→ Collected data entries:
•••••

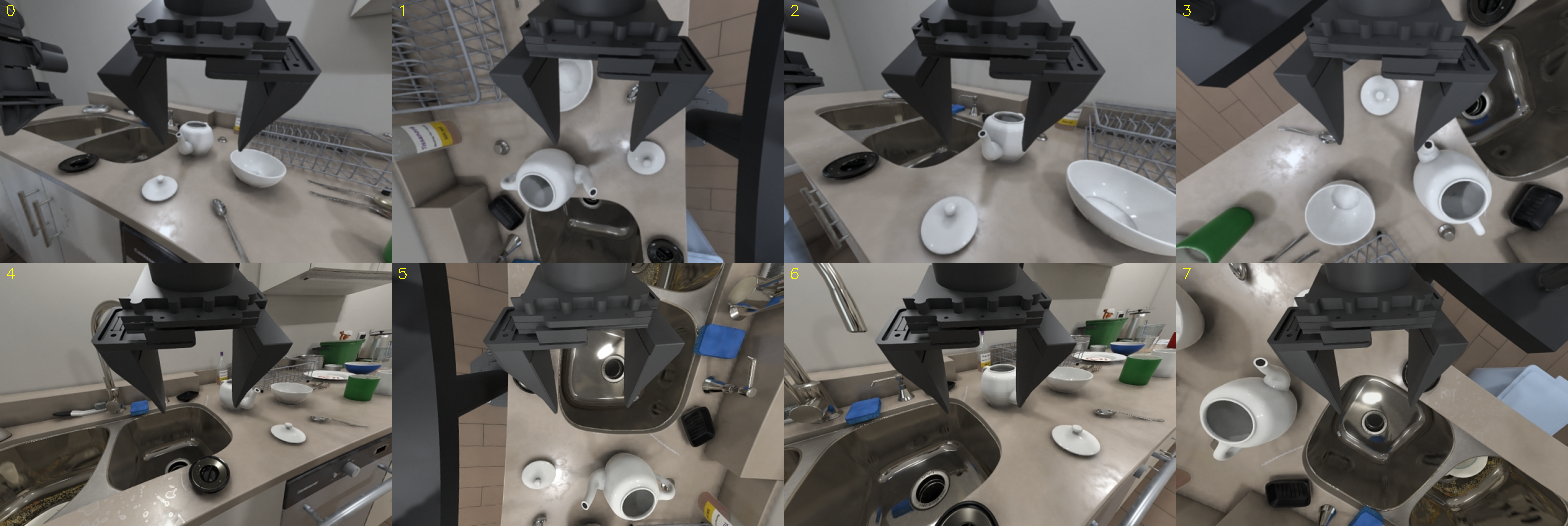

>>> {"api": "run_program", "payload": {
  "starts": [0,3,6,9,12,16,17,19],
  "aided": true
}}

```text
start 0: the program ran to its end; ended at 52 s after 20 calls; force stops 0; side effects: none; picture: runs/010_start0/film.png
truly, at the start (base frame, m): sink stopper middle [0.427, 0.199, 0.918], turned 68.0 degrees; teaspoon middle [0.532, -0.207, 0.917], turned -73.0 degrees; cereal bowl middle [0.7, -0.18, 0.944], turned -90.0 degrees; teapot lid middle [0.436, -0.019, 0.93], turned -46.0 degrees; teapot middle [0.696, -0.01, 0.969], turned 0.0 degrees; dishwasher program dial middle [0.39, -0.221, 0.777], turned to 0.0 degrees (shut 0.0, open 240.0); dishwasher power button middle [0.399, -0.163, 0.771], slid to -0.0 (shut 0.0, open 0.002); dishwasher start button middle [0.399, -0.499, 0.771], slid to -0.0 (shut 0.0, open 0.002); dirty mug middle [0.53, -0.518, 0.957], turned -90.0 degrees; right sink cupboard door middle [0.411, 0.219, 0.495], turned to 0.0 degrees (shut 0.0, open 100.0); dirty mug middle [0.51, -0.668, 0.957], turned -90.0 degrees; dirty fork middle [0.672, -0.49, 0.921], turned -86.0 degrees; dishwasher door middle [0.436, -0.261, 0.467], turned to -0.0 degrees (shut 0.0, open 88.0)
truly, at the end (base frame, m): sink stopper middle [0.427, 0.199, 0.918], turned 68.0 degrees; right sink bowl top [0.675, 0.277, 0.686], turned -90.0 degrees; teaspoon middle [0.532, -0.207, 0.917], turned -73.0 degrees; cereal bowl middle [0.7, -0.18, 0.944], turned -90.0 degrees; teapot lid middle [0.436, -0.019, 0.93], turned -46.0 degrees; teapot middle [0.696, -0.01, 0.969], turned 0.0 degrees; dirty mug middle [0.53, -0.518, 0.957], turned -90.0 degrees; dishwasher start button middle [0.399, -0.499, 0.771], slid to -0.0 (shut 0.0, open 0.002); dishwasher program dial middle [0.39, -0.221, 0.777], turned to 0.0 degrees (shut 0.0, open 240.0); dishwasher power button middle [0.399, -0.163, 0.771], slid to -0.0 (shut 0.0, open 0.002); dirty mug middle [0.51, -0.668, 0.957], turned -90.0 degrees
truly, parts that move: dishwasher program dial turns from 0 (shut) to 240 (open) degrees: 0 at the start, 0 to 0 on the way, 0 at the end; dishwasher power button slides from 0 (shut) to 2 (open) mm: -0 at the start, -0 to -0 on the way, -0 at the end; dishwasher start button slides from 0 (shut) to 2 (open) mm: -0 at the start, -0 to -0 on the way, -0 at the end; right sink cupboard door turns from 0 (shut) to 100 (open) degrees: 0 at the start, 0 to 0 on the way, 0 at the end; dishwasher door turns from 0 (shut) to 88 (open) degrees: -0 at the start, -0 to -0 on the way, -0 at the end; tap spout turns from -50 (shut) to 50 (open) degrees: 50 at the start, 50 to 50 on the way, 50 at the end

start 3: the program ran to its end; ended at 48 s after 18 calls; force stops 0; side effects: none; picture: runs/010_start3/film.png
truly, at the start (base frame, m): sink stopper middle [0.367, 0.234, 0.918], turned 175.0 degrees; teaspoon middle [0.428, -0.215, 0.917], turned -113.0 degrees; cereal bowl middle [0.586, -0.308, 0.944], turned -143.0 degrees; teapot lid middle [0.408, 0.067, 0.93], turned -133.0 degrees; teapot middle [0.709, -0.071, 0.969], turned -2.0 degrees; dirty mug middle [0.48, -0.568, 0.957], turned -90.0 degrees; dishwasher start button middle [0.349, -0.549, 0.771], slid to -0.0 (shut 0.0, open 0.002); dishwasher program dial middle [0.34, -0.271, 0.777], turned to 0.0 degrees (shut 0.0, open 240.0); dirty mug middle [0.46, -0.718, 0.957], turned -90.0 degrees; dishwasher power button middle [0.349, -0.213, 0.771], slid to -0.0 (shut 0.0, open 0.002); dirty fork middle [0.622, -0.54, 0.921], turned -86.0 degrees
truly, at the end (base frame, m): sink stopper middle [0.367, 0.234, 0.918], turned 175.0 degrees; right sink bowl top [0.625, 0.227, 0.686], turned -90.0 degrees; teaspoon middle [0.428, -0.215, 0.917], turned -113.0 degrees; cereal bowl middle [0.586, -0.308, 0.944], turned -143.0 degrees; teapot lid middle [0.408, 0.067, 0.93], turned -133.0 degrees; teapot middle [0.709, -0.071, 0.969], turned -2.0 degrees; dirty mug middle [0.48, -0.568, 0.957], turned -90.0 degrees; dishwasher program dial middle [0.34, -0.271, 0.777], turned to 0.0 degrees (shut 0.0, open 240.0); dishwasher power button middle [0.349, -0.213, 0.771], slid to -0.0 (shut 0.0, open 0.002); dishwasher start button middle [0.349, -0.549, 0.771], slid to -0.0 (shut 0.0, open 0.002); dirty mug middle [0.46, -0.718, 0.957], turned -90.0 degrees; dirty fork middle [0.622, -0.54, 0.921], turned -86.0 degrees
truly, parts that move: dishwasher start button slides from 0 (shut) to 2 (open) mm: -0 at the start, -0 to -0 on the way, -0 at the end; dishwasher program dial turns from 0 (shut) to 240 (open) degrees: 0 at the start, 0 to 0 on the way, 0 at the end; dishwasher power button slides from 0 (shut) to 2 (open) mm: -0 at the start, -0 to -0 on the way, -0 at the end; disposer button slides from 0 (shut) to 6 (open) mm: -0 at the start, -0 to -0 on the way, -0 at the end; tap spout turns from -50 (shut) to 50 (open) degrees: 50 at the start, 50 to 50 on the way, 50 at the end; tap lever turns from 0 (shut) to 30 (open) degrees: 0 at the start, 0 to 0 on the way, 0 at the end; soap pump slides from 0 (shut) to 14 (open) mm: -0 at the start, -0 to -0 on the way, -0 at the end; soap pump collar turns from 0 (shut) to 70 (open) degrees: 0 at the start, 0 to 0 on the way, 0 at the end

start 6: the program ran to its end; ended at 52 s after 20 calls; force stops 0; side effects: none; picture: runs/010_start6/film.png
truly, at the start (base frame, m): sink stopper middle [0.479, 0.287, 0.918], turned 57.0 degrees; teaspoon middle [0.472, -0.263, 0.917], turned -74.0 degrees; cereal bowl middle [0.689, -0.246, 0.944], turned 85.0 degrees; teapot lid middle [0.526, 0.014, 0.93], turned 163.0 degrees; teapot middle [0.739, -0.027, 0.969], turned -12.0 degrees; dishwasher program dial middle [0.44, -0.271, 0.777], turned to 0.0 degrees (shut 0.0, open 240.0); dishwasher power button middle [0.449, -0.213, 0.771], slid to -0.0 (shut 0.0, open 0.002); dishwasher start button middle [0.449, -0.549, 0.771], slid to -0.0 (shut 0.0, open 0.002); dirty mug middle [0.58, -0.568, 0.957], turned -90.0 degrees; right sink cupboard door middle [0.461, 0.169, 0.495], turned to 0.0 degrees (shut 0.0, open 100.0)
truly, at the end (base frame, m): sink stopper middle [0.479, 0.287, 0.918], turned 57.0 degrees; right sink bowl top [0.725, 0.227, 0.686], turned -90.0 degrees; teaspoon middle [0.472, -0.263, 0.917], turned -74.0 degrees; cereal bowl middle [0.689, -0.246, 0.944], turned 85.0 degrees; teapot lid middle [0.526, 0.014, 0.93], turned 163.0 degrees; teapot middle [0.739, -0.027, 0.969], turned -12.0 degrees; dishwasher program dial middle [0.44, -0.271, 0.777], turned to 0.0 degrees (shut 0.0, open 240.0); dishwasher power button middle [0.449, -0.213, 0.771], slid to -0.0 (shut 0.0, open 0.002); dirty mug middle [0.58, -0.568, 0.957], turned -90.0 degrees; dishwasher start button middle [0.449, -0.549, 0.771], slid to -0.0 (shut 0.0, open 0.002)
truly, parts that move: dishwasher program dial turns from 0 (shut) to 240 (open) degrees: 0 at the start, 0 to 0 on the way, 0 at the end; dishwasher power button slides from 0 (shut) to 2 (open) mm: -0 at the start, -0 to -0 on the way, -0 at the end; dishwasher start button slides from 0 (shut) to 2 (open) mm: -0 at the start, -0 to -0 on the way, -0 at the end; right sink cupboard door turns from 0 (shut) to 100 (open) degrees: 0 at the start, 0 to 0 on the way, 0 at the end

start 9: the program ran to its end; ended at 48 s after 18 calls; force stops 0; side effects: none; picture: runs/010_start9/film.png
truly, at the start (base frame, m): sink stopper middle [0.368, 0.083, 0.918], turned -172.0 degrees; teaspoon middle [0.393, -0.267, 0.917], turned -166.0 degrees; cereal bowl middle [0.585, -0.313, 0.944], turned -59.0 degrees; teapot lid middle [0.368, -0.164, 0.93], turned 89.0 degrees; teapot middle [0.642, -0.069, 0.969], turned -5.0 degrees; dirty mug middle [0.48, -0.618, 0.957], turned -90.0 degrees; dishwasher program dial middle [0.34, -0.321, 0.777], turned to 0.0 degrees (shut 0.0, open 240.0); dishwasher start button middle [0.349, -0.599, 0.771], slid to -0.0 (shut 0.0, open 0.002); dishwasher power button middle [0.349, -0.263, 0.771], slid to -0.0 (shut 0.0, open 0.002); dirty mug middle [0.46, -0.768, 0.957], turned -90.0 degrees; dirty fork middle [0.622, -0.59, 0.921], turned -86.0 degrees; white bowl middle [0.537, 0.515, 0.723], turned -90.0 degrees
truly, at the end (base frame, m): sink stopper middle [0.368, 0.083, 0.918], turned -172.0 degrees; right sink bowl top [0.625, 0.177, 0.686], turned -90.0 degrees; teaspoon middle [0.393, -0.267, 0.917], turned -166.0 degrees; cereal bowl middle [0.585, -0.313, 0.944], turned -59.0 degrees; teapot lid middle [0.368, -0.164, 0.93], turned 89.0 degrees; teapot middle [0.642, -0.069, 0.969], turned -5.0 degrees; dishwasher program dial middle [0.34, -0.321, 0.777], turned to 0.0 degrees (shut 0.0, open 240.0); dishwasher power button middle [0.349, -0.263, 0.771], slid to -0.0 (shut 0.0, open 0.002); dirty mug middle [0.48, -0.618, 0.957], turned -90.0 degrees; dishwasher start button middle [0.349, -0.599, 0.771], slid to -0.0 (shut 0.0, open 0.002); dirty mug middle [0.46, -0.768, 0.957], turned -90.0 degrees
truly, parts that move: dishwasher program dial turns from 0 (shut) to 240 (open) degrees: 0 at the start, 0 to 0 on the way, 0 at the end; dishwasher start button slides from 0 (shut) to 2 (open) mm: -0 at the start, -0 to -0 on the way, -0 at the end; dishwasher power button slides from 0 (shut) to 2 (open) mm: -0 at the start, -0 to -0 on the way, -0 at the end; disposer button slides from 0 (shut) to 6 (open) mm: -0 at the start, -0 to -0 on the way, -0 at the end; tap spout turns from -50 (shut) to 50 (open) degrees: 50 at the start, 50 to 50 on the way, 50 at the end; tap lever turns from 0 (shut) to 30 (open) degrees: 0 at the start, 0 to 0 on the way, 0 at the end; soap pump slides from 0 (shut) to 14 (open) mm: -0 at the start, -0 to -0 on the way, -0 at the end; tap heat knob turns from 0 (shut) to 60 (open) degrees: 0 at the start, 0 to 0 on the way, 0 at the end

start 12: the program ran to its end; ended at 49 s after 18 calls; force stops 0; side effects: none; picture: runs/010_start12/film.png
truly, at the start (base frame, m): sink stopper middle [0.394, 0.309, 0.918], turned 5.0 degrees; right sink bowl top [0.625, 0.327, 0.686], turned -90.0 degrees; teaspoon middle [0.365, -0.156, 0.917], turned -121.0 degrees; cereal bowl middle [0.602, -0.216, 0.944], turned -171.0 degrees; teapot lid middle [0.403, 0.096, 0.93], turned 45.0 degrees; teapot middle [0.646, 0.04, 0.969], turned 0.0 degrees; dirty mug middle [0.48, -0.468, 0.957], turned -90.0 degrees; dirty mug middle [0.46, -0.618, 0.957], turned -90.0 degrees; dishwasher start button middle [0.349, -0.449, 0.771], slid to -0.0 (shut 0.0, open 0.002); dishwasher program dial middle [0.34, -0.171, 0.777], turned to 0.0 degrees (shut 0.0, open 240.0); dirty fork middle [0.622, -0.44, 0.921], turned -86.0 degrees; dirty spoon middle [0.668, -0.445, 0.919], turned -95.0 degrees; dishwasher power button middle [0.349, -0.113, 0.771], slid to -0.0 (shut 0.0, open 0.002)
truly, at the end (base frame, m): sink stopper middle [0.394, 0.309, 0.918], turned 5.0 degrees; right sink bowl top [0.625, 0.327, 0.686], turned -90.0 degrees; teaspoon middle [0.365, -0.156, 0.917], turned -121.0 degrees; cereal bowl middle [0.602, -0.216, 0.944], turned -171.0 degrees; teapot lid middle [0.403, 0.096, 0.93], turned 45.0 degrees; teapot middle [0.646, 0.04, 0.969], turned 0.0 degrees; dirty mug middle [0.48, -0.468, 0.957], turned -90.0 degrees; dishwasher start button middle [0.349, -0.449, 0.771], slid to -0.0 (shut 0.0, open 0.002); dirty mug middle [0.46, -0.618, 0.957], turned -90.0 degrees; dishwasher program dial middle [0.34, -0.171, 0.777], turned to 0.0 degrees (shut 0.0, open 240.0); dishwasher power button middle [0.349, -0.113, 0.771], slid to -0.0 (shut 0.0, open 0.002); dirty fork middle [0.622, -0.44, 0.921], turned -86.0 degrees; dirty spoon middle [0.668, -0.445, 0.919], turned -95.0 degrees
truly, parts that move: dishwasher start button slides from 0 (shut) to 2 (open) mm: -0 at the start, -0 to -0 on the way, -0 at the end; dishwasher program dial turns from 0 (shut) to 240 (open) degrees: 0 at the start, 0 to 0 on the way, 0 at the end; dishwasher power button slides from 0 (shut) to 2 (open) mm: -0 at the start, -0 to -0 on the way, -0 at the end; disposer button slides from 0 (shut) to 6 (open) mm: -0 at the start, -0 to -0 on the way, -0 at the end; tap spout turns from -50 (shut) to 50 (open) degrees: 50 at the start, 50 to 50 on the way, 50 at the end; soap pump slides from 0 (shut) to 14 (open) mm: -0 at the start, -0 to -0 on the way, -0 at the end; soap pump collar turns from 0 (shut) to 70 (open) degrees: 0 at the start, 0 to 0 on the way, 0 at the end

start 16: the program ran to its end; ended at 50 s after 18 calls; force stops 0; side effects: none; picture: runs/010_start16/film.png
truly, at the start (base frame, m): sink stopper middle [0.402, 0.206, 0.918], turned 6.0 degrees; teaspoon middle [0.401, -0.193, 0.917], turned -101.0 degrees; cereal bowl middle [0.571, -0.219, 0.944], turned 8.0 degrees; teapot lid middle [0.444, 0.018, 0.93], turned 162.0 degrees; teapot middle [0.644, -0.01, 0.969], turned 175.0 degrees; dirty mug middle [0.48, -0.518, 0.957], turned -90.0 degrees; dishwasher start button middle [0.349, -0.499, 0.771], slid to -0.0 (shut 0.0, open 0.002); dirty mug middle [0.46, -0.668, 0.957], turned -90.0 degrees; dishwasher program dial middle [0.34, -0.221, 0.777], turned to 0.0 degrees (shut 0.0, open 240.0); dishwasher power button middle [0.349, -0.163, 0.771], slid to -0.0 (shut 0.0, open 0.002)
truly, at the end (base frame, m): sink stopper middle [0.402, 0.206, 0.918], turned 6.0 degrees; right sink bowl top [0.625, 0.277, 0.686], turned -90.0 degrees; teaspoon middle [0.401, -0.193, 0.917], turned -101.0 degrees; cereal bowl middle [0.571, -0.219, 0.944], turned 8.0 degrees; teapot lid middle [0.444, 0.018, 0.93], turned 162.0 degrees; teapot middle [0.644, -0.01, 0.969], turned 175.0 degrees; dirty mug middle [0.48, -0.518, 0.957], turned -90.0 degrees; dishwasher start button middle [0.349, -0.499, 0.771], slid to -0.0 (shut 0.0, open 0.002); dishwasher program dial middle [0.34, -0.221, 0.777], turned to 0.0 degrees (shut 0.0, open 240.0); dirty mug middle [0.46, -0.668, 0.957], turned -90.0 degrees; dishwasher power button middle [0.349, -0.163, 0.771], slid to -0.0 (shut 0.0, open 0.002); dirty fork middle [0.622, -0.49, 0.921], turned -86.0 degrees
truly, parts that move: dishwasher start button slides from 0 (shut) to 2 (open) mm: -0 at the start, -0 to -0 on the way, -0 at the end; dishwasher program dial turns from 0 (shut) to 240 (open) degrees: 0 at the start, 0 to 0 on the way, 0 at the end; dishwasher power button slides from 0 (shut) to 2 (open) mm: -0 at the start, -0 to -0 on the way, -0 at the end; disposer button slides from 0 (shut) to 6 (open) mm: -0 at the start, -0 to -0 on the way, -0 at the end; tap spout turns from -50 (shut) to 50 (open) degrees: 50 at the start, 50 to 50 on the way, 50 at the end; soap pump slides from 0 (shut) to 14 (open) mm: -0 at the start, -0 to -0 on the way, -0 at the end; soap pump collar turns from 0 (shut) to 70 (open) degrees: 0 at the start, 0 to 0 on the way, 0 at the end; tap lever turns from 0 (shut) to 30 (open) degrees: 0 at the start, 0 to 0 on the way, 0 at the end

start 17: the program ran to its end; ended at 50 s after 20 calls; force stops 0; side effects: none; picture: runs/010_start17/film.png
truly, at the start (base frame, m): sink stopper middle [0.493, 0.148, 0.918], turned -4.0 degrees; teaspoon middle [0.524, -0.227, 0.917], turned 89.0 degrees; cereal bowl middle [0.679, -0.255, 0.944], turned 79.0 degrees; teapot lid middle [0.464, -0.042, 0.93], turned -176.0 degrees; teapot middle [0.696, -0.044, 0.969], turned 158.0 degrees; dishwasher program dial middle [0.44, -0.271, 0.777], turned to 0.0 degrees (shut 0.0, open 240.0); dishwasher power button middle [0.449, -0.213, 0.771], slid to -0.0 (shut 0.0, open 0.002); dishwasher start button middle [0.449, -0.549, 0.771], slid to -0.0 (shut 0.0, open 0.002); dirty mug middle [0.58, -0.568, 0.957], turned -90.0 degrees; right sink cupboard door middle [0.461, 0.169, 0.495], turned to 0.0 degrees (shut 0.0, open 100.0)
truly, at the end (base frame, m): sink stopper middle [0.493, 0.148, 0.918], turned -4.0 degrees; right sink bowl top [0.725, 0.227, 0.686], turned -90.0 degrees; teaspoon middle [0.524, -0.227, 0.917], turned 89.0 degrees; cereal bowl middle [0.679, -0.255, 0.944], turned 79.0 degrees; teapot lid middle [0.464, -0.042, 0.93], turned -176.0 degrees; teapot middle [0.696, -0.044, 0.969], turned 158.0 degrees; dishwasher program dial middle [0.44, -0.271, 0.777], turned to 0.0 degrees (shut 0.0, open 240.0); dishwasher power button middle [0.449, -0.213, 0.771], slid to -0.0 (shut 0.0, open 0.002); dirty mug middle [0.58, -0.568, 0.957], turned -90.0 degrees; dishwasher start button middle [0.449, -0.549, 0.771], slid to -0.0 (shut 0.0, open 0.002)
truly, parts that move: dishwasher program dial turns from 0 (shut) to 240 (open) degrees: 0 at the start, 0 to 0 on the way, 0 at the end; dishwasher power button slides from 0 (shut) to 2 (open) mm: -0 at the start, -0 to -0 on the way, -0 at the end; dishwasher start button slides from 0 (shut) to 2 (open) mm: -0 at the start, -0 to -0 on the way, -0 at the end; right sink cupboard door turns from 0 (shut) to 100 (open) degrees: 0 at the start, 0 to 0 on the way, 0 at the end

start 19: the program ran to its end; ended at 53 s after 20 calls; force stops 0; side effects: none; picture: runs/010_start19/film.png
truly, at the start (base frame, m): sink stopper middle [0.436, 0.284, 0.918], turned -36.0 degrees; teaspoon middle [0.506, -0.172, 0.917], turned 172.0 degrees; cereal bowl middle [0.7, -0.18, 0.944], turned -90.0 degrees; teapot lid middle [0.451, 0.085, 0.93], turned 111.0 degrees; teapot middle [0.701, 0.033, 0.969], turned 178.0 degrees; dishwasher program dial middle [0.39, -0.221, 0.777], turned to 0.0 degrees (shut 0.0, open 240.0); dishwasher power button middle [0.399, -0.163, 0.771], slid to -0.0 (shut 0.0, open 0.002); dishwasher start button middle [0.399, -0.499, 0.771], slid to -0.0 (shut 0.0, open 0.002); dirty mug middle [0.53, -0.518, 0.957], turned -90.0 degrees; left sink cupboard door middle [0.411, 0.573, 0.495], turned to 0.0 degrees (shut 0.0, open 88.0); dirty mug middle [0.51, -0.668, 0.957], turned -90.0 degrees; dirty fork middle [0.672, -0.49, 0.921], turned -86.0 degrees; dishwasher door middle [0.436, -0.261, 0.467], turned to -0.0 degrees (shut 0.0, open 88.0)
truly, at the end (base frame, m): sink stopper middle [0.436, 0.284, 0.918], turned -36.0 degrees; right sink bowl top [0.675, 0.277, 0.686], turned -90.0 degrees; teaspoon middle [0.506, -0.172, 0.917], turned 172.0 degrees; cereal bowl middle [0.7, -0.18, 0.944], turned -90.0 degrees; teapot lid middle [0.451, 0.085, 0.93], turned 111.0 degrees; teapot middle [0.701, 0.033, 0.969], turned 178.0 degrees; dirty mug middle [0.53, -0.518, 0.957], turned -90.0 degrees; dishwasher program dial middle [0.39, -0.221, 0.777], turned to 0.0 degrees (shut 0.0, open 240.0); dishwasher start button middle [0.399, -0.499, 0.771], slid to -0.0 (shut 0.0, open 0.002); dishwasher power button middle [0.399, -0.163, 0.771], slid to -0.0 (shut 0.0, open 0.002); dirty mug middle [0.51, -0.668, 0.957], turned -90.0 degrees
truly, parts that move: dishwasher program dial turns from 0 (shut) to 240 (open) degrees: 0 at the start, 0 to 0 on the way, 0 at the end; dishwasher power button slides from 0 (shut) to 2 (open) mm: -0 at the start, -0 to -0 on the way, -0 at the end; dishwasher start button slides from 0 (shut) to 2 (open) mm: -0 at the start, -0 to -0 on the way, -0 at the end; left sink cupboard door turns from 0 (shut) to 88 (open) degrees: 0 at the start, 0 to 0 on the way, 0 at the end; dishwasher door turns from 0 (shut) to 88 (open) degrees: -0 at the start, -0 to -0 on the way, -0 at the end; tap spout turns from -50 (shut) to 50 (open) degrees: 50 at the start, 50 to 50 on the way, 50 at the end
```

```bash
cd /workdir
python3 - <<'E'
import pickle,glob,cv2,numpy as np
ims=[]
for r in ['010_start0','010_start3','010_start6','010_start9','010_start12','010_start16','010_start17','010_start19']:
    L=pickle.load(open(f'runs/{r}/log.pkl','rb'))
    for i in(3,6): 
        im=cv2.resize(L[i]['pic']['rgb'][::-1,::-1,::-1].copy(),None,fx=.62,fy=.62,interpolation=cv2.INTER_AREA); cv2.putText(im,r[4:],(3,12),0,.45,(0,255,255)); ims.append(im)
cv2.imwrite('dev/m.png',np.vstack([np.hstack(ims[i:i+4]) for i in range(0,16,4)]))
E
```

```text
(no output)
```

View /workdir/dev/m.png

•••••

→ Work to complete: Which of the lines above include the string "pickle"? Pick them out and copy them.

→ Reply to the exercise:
import pickle,glob,cv2,numpy as np
    L=pickle.load(open(f'runs/{r}/log.pkl','rb'))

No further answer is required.